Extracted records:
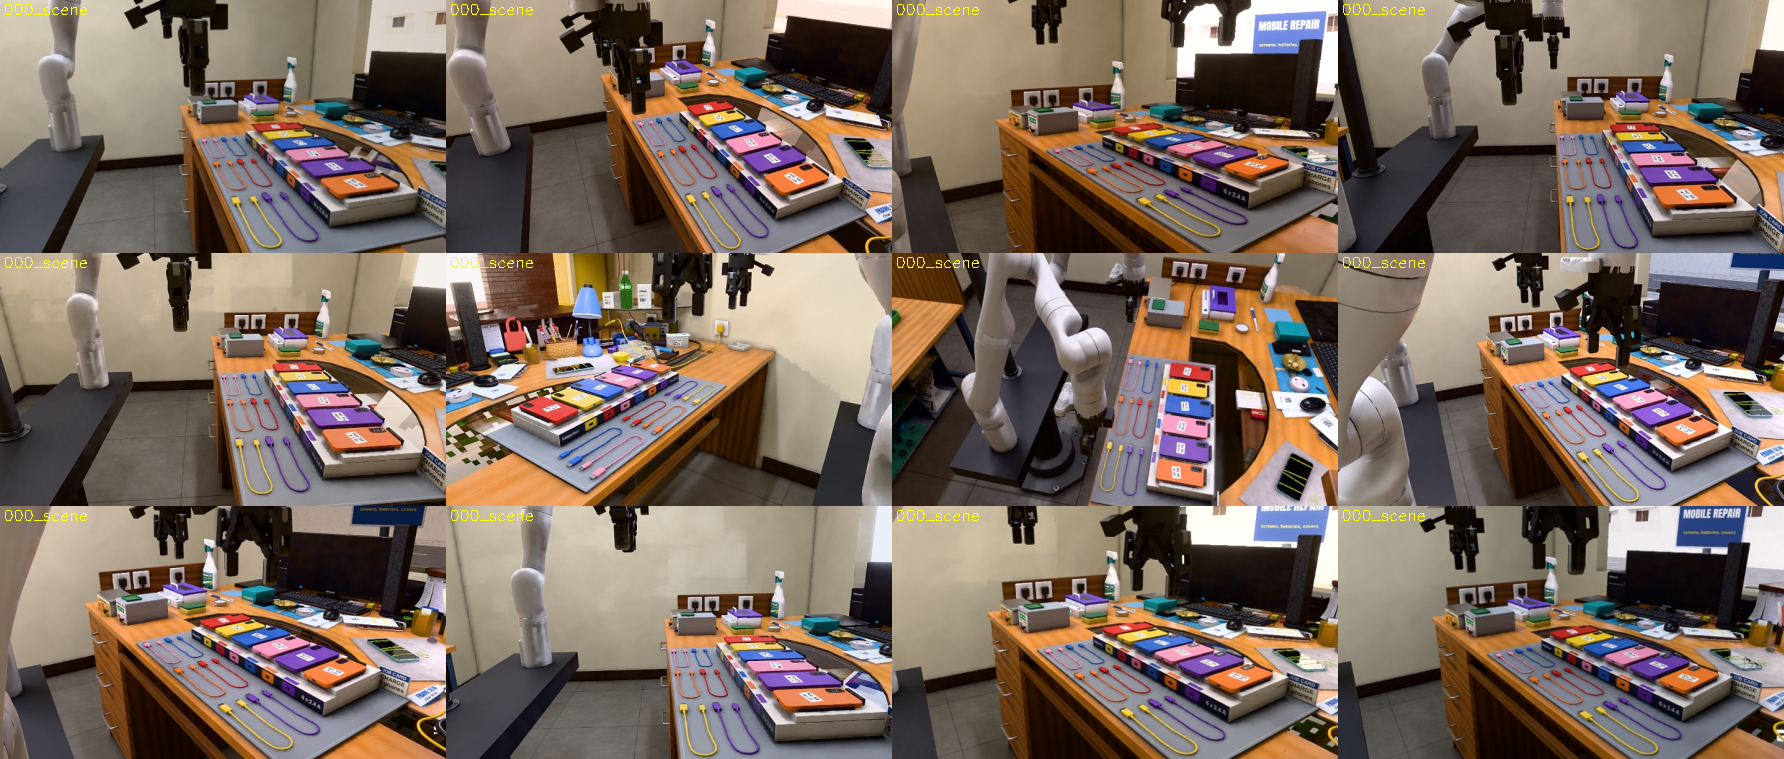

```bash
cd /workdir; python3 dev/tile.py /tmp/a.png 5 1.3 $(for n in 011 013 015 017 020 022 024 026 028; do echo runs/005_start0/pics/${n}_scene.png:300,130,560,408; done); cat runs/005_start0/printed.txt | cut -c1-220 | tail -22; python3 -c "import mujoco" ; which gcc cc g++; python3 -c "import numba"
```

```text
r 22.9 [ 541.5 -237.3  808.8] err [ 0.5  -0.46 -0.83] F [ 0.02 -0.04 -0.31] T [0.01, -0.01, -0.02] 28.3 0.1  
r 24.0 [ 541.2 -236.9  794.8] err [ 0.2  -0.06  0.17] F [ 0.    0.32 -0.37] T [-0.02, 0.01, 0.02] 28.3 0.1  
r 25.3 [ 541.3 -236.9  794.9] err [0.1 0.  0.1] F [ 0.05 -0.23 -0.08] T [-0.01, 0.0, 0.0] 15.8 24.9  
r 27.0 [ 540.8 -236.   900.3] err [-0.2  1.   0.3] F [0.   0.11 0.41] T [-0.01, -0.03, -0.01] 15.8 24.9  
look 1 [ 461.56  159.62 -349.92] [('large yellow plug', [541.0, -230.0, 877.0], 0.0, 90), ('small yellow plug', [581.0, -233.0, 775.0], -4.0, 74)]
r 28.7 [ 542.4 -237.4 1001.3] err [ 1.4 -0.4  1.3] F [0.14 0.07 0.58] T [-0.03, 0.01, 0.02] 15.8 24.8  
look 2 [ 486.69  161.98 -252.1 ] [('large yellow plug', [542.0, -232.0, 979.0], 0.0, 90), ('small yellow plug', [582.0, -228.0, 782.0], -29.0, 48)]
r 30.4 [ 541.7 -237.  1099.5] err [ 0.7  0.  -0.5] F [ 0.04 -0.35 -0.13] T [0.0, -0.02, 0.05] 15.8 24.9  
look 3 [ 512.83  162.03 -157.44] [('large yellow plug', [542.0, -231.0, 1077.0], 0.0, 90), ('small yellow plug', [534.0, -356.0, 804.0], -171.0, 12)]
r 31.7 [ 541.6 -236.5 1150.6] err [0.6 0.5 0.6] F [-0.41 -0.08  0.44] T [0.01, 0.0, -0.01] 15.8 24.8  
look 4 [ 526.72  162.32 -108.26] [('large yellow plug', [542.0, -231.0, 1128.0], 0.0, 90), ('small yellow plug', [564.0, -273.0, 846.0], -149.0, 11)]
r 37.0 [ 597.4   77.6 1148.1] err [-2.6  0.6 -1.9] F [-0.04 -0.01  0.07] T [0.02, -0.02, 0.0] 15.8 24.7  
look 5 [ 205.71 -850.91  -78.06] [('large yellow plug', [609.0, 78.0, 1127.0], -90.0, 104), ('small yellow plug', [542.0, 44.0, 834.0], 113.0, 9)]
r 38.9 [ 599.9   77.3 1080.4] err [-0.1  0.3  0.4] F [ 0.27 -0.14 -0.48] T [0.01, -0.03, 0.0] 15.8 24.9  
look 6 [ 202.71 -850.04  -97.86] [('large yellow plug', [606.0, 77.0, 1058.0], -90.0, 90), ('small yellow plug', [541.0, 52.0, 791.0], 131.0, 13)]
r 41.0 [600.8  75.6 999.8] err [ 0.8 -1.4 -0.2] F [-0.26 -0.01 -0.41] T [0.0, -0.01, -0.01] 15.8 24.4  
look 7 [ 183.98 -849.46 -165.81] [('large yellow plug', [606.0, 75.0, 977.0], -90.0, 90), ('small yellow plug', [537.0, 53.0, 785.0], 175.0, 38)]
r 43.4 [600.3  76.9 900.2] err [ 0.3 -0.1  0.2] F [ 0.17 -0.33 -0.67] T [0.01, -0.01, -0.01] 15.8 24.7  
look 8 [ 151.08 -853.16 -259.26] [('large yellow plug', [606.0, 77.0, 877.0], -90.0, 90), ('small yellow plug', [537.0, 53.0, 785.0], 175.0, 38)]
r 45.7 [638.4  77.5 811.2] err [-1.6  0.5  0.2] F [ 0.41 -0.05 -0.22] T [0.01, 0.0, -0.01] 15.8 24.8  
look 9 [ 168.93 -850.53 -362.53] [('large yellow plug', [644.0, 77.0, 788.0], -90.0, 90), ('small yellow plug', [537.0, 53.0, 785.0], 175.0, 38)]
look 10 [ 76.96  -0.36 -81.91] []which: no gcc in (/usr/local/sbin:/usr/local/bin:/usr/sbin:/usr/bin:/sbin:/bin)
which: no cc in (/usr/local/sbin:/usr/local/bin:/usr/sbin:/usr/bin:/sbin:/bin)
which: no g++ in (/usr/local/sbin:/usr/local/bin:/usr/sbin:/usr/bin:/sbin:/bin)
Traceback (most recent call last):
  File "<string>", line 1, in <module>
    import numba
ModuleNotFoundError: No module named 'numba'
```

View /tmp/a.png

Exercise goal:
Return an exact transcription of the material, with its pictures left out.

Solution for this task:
```bash
cd /workdir; python3 dev/tile.py /tmp/a.png 5 1.3 $(for n in 011 013 015 017 020 022 024 026 028; do echo runs/005_start0/pics/${n}_scene.png:300,130,560,408; done); cat runs/005_start0/printed.txt | cut -c1-220 | tail -22; python3 -c "import mujoco" ; which gcc cc g++; python3 -c "import numba"
```

```text
r 22.9 [ 541.5 -237.3  808.8] err [ 0.5  -0.46 -0.83] F [ 0.02 -0.04 -0.31] T [0.01, -0.01, -0.02] 28.3 0.1  
r 24.0 [ 541.2 -236.9  794.8] err [ 0.2  -0.06  0.17] F [ 0.    0.32 -0.37] T [-0.02, 0.01, 0.02] 28.3 0.1  
r 25.3 [ 541.3 -236.9  794.9] err [0.1 0.  0.1] F [ 0.05 -0.23 -0.08] T [-0.01, 0.0, 0.0] 15.8 24.9  
r 27.0 [ 540.8 -236.   900.3] err [-0.2  1.   0.3] F [0.   0.11 0.41] T [-0.01, -0.03, -0.01] 15.8 24.9  
look 1 [ 461.56  159.62 -349.92] [('large yellow plug', [541.0, -230.0, 877.0], 0.0, 90), ('small yellow plug', [581.0, -233.0, 775.0], -4.0, 74)]
r 28.7 [ 542.4 -237.4 1001.3] err [ 1.4 -0.4  1.3] F [0.14 0.07 0.58] T [-0.03, 0.01, 0.02] 15.8 24.8  
look 2 [ 486.69  161.98 -252.1 ] [('large yellow plug', [542.0, -232.0, 979.0], 0.0, 90), ('small yellow plug', [582.0, -228.0, 782.0], -29.0, 48)]
r 30.4 [ 541.7 -237.  1099.5] err [ 0.7  0.  -0.5] F [ 0.04 -0.35 -0.13] T [0.0, -0.02, 0.05] 15.8 24.9  
look 3 [ 512.83  162.03 -157.44] [('large yellow plug', [542.0, -231.0, 1077.0], 0.0, 90), ('small yellow plug', [534.0, -356.0, 804.0], -171.0, 12)]
r 31.7 [ 541.6 -236.5 1150.6] err [0.6 0.5 0.6] F [-0.41 -0.08  0.44] T [0.01, 0.0, -0.01] 15.8 24.8  
look 4 [ 526.72  162.32 -108.26] [('large yellow plug', [542.0, -231.0, 1128.0], 0.0, 90), ('small yellow plug', [564.0, -273.0, 846.0], -149.0, 11)]
r 37.0 [ 597.4   77.6 1148.1] err [-2.6  0.6 -1.9] F [-0.04 -0.01  0.07] T [0.02, -0.02, 0.0] 15.8 24.7  
look 5 [ 205.71 -850.91  -78.06] [('large yellow plug', [609.0, 78.0, 1127.0], -90.0, 104), ('small yellow plug', [542.0, 44.0, 834.0], 113.0, 9)]
r 38.9 [ 599.9   77.3 1080.4] err [-0.1  0.3  0.4] F [ 0.27 -0.14 -0.48] T [0.01, -0.03, 0.0] 15.8 24.9  
look 6 [ 202.71 -850.04  -97.86] [('large yellow plug', [606.0, 77.0, 1058.0], -90.0, 90), ('small yellow plug', [541.0, 52.0, 791.0], 131.0, 13)]
r 41.0 [600.8  75.6 999.8] err [ 0.8 -1.4 -0.2] F [-0.26 -0.01 -0.41] T [0.0, -0.01, -0.01] 15.8 24.4  
look 7 [ 183.98 -849.46 -165.81] [('large yellow plug', [606.0, 75.0, 977.0], -90.0, 90), ('small yellow plug', [537.0, 53.0, 785.0], 175.0, 38)]
r 43.4 [600.3  76.9 900.2] err [ 0.3 -0.1  0.2] F [ 0.17 -0.33 -0.67] T [0.01, -0.01, -0.01] 15.8 24.7  
look 8 [ 151.08 -853.16 -259.26] [('large yellow plug', [606.0, 77.0, 877.0], -90.0, 90), ('small yellow plug', [537.0, 53.0, 785.0], 175.0, 38)]
r 45.7 [638.4  77.5 811.2] err [-1.6  0.5  0.2] F [ 0.41 -0.05 -0.22] T [0.01, 0.0, -0.01] 15.8 24.8  
look 9 [ 168.93 -850.53 -362.53] [('large yellow plug', [644.0, 77.0, 788.0], -90.0, 90), ('small yellow plug', [537.0, 53.0, 785.0], 175.0, 38)]
look 10 [ 76.96  -0.36 -81.91] []which: no gcc in (/usr/local/sbin:/usr/local/bin:/usr/sbin:/usr/bin:/sbin:/bin)
which: no cc in (/usr/local/sbin:/usr/local/bin:/usr/sbin:/usr/bin:/sbin:/bin)
which: no g++ in (/usr/local/sbin:/usr/local/bin:/usr/sbin:/usr/bin:/sbin:/bin)
Traceback (most recent call last):
  File "<string>", line 1, in <module>
    import numba
ModuleNotFoundError: No module named 'numba'
```

View /tmp/a.png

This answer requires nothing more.